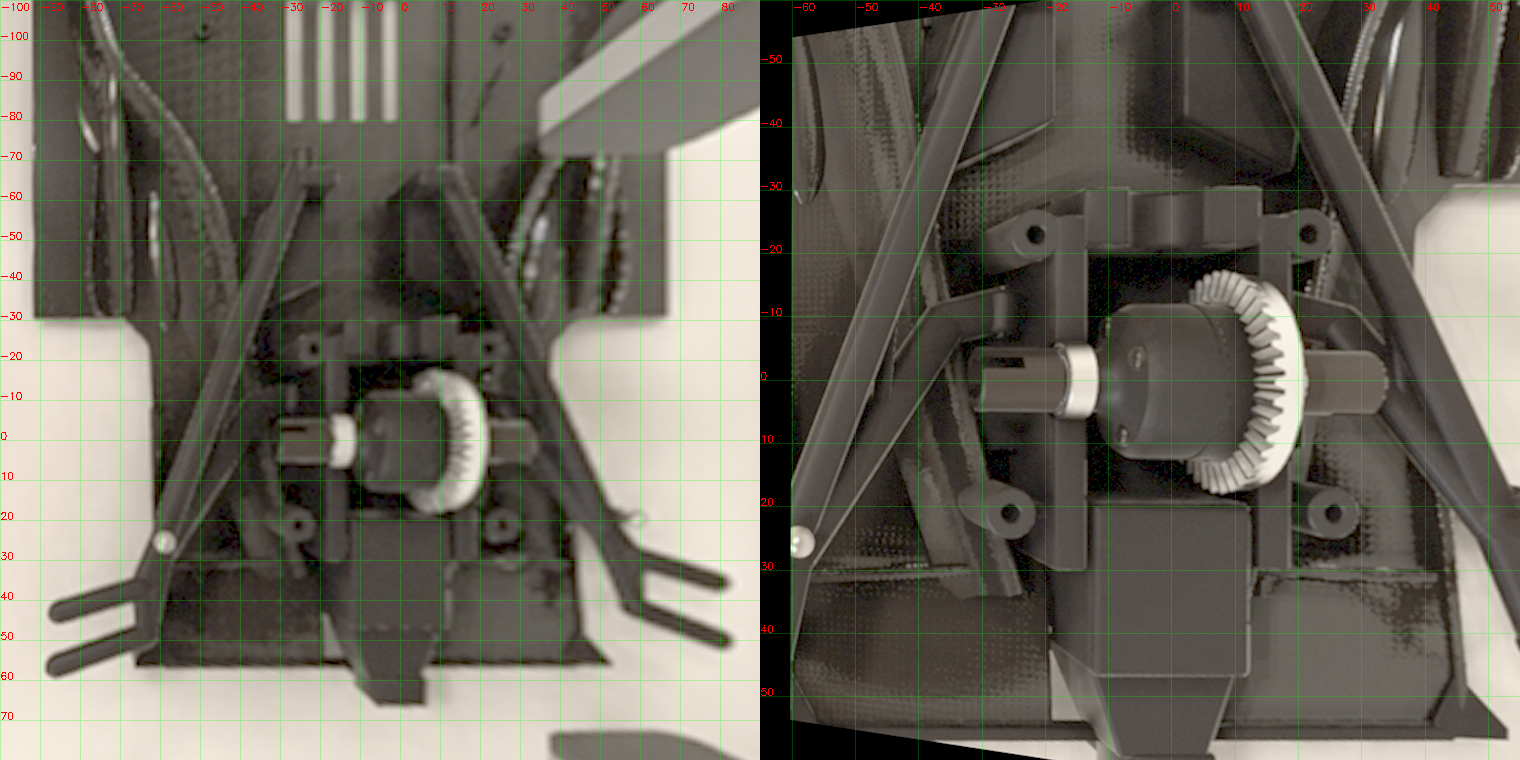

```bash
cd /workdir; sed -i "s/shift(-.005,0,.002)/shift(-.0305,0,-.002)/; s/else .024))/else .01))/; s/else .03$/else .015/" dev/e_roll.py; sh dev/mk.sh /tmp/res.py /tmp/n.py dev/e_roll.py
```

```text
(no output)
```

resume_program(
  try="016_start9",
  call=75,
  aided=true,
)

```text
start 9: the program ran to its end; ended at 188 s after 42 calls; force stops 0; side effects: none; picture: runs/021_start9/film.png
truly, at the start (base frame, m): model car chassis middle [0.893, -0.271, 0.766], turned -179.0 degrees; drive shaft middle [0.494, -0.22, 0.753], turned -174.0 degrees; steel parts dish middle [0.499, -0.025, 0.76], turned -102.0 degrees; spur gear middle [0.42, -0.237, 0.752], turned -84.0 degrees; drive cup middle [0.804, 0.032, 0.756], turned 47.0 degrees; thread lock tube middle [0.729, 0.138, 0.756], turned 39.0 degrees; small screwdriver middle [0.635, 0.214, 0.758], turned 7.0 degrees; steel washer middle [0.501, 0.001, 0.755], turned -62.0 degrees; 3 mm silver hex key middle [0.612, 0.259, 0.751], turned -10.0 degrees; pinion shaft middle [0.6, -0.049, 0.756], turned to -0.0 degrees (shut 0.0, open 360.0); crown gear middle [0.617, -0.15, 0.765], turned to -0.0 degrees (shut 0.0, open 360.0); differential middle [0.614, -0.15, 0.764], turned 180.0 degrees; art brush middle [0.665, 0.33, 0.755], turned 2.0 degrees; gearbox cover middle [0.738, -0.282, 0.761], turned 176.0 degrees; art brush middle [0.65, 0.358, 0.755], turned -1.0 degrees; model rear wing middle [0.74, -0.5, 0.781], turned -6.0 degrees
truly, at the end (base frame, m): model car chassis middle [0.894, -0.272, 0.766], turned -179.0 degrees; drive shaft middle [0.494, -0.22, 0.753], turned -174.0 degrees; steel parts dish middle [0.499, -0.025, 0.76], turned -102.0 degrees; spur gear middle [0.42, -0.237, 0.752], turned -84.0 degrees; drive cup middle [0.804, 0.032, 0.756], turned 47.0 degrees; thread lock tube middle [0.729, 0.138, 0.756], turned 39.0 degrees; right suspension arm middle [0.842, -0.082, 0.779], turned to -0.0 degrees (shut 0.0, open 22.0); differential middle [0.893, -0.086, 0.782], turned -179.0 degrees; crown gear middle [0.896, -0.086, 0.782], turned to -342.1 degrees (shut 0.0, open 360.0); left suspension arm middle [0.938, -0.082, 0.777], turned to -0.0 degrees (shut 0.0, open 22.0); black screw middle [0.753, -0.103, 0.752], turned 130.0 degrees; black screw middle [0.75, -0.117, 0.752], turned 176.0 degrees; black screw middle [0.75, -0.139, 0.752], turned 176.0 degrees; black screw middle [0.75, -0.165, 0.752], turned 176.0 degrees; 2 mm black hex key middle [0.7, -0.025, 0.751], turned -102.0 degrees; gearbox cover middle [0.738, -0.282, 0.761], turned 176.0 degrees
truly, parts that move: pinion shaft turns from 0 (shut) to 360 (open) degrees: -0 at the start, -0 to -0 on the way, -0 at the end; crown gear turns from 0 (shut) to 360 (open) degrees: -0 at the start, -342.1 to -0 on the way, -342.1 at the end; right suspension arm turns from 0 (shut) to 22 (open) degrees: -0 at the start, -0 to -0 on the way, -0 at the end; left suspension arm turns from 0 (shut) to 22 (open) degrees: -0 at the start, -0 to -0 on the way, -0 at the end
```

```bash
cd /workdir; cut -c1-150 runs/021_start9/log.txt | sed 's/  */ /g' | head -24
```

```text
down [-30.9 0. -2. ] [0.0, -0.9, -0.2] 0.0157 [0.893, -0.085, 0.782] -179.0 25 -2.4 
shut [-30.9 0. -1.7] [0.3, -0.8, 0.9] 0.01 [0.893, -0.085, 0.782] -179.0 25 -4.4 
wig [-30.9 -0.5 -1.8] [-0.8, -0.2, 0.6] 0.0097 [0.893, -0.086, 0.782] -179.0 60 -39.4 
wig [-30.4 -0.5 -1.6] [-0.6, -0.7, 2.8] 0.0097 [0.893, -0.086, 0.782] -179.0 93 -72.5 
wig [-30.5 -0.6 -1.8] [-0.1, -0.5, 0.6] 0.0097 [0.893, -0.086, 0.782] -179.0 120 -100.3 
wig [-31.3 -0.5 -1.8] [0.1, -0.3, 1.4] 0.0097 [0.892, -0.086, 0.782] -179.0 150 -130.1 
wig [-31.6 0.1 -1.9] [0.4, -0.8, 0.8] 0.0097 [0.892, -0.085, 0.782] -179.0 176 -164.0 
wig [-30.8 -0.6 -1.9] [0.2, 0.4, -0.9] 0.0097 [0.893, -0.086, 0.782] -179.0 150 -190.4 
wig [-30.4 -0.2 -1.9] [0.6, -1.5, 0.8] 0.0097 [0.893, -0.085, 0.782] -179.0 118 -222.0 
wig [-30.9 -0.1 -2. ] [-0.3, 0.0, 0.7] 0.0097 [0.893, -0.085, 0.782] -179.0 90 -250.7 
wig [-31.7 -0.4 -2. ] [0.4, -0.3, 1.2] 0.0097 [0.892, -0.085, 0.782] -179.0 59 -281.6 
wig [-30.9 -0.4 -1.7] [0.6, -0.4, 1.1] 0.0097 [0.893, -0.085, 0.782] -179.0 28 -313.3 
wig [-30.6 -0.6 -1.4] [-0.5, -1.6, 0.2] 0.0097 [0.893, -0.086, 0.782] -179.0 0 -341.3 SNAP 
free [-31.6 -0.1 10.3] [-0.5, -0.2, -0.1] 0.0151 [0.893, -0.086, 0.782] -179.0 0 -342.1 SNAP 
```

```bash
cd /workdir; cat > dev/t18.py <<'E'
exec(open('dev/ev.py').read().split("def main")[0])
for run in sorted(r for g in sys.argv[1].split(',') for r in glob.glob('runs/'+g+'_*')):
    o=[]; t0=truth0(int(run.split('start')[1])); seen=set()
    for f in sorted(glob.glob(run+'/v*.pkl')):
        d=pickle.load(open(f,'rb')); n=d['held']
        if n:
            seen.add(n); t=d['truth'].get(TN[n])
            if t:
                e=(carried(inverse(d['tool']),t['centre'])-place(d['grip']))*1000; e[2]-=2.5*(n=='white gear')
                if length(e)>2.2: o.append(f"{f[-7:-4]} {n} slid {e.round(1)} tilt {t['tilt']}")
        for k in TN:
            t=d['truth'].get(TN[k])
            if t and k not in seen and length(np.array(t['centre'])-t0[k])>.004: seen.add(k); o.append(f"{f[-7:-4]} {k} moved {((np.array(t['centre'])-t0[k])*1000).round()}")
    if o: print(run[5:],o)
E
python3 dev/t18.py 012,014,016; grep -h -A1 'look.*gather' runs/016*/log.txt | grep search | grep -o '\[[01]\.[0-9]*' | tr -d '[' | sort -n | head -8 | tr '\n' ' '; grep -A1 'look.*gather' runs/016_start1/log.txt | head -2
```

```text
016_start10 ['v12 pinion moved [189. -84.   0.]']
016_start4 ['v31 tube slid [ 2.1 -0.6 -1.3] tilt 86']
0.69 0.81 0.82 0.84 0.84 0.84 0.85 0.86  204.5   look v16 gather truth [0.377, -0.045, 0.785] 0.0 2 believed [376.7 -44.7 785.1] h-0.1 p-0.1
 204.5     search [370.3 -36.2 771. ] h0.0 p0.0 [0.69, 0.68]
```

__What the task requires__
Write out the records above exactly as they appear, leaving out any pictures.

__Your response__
```bash
cd /workdir; sed -i "s/shift(-.005,0,.002)/shift(-.0305,0,-.002)/; s/else .024))/else .01))/; s/else .03$/else .015/" dev/e_roll.py; sh dev/mk.sh /tmp/res.py /tmp/n.py dev/e_roll.py
```

```text
(no output)
```

resume_program(
  try="016_start9",
  call=75,
  aided=true,
)

```text
start 9: the program ran to its end; ended at 188 s after 42 calls; force stops 0; side effects: none; picture: runs/021_start9/film.png
truly, at the start (base frame, m): model car chassis middle [0.893, -0.271, 0.766], turned -179.0 degrees; drive shaft middle [0.494, -0.22, 0.753], turned -174.0 degrees; steel parts dish middle [0.499, -0.025, 0.76], turned -102.0 degrees; spur gear middle [0.42, -0.237, 0.752], turned -84.0 degrees; drive cup middle [0.804, 0.032, 0.756], turned 47.0 degrees; thread lock tube middle [0.729, 0.138, 0.756], turned 39.0 degrees; small screwdriver middle [0.635, 0.214, 0.758], turned 7.0 degrees; steel washer middle [0.501, 0.001, 0.755], turned -62.0 degrees; 3 mm silver hex key middle [0.612, 0.259, 0.751], turned -10.0 degrees; pinion shaft middle [0.6, -0.049, 0.756], turned to -0.0 degrees (shut 0.0, open 360.0); crown gear middle [0.617, -0.15, 0.765], turned to -0.0 degrees (shut 0.0, open 360.0); differential middle [0.614, -0.15, 0.764], turned 180.0 degrees; art brush middle [0.665, 0.33, 0.755], turned 2.0 degrees; gearbox cover middle [0.738, -0.282, 0.761], turned 176.0 degrees; art brush middle [0.65, 0.358, 0.755], turned -1.0 degrees; model rear wing middle [0.74, -0.5, 0.781], turned -6.0 degrees
truly, at the end (base frame, m): model car chassis middle [0.894, -0.272, 0.766], turned -179.0 degrees; drive shaft middle [0.494, -0.22, 0.753], turned -174.0 degrees; steel parts dish middle [0.499, -0.025, 0.76], turned -102.0 degrees; spur gear middle [0.42, -0.237, 0.752], turned -84.0 degrees; drive cup middle [0.804, 0.032, 0.756], turned 47.0 degrees; thread lock tube middle [0.729, 0.138, 0.756], turned 39.0 degrees; right suspension arm middle [0.842, -0.082, 0.779], turned to -0.0 degrees (shut 0.0, open 22.0); differential middle [0.893, -0.086, 0.782], turned -179.0 degrees; crown gear middle [0.896, -0.086, 0.782], turned to -342.1 degrees (shut 0.0, open 360.0); left suspension arm middle [0.938, -0.082, 0.777], turned to -0.0 degrees (shut 0.0, open 22.0); black screw middle [0.753, -0.103, 0.752], turned 130.0 degrees; black screw middle [0.75, -0.117, 0.752], turned 176.0 degrees; black screw middle [0.75, -0.139, 0.752], turned 176.0 degrees; black screw middle [0.75, -0.165, 0.752], turned 176.0 degrees; 2 mm black hex key middle [0.7, -0.025, 0.751], turned -102.0 degrees; gearbox cover middle [0.738, -0.282, 0.761], turned 176.0 degrees
truly, parts that move: pinion shaft turns from 0 (shut) to 360 (open) degrees: -0 at the start, -0 to -0 on the way, -0 at the end; crown gear turns from 0 (shut) to 360 (open) degrees: -0 at the start, -342.1 to -0 on the way, -342.1 at the end; right suspension arm turns from 0 (shut) to 22 (open) degrees: -0 at the start, -0 to -0 on the way, -0 at the end; left suspension arm turns from 0 (shut) to 22 (open) degrees: -0 at the start, -0 to -0 on the way, -0 at the end
```

```bash
cd /workdir; cut -c1-150 runs/021_start9/log.txt | sed 's/  */ /g' | head -24
```

```text
down [-30.9 0. -2. ] [0.0, -0.9, -0.2] 0.0157 [0.893, -0.085, 0.782] -179.0 25 -2.4 
shut [-30.9 0. -1.7] [0.3, -0.8, 0.9] 0.01 [0.893, -0.085, 0.782] -179.0 25 -4.4 
wig [-30.9 -0.5 -1.8] [-0.8, -0.2, 0.6] 0.0097 [0.893, -0.086, 0.782] -179.0 60 -39.4 
wig [-30.4 -0.5 -1.6] [-0.6, -0.7, 2.8] 0.0097 [0.893, -0.086, 0.782] -179.0 93 -72.5 
wig [-30.5 -0.6 -1.8] [-0.1, -0.5, 0.6] 0.0097 [0.893, -0.086, 0.782] -179.0 120 -100.3 
wig [-31.3 -0.5 -1.8] [0.1, -0.3, 1.4] 0.0097 [0.892, -0.086, 0.782] -179.0 150 -130.1 
wig [-31.6 0.1 -1.9] [0.4, -0.8, 0.8] 0.0097 [0.892, -0.085, 0.782] -179.0 176 -164.0 
wig [-30.8 -0.6 -1.9] [0.2, 0.4, -0.9] 0.0097 [0.893, -0.086, 0.782] -179.0 150 -190.4 
wig [-30.4 -0.2 -1.9] [0.6, -1.5, 0.8] 0.0097 [0.893, -0.085, 0.782] -179.0 118 -222.0 
wig [-30.9 -0.1 -2. ] [-0.3, 0.0, 0.7] 0.0097 [0.893, -0.085, 0.782] -179.0 90 -250.7 
wig [-31.7 -0.4 -2. ] [0.4, -0.3, 1.2] 0.0097 [0.892, -0.085, 0.782] -179.0 59 -281.6 
wig [-30.9 -0.4 -1.7] [0.6, -0.4, 1.1] 0.0097 [0.893, -0.085, 0.782] -179.0 28 -313.3 
wig [-30.6 -0.6 -1.4] [-0.5, -1.6, 0.2] 0.0097 [0.893, -0.086, 0.782] -179.0 0 -341.3 SNAP 
free [-31.6 -0.1 10.3] [-0.5, -0.2, -0.1] 0.0151 [0.893, -0.086, 0.782] -179.0 0 -342.1 SNAP 
```

```bash
cd /workdir; cat > dev/t18.py <<'E'
exec(open('dev/ev.py').read().split("def main")[0])
for run in sorted(r for g in sys.argv[1].split(',') for r in glob.glob('runs/'+g+'_*')):
    o=[]; t0=truth0(int(run.split('start')[1])); seen=set()
    for f in sorted(glob.glob(run+'/v*.pkl')):
        d=pickle.load(open(f,'rb')); n=d['held']
        if n:
            seen.add(n); t=d['truth'].get(TN[n])
            if t:
                e=(carried(inverse(d['tool']),t['centre'])-place(d['grip']))*1000; e[2]-=2.5*(n=='white gear')
                if length(e)>2.2: o.append(f"{f[-7:-4]} {n} slid {e.round(1)} tilt {t['tilt']}")
        for k in TN:
            t=d['truth'].get(TN[k])
            if t and k not in seen and length(np.array(t['centre'])-t0[k])>.004: seen.add(k); o.append(f"{f[-7:-4]} {k} moved {((np.array(t['centre'])-t0[k])*1000).round()}")
    if o: print(run[5:],o)
E
python3 dev/t18.py 012,014,016; grep -h -A1 'look.*gather' runs/016*/log.txt | grep search | grep -o '\[[01]\.[0-9]*' | tr -d '[' | sort -n | head -8 | tr '\n' ' '; grep -A1 'look.*gather' runs/016_start1/log.txt | head -2
```

```text
016_start10 ['v12 pinion moved [189. -84.   0.]']
016_start4 ['v31 tube slid [ 2.1 -0.6 -1.3] tilt 86']
0.69 0.81 0.82 0.84 0.84 0.84 0.85 0.86  204.5   look v16 gather truth [0.377, -0.045, 0.785] 0.0 2 believed [376.7 -44.7 785.1] h-0.1 p-0.1
 204.5     search [370.3 -36.2 771. ] h0.0 p0.0 [0.69, 0.68]
```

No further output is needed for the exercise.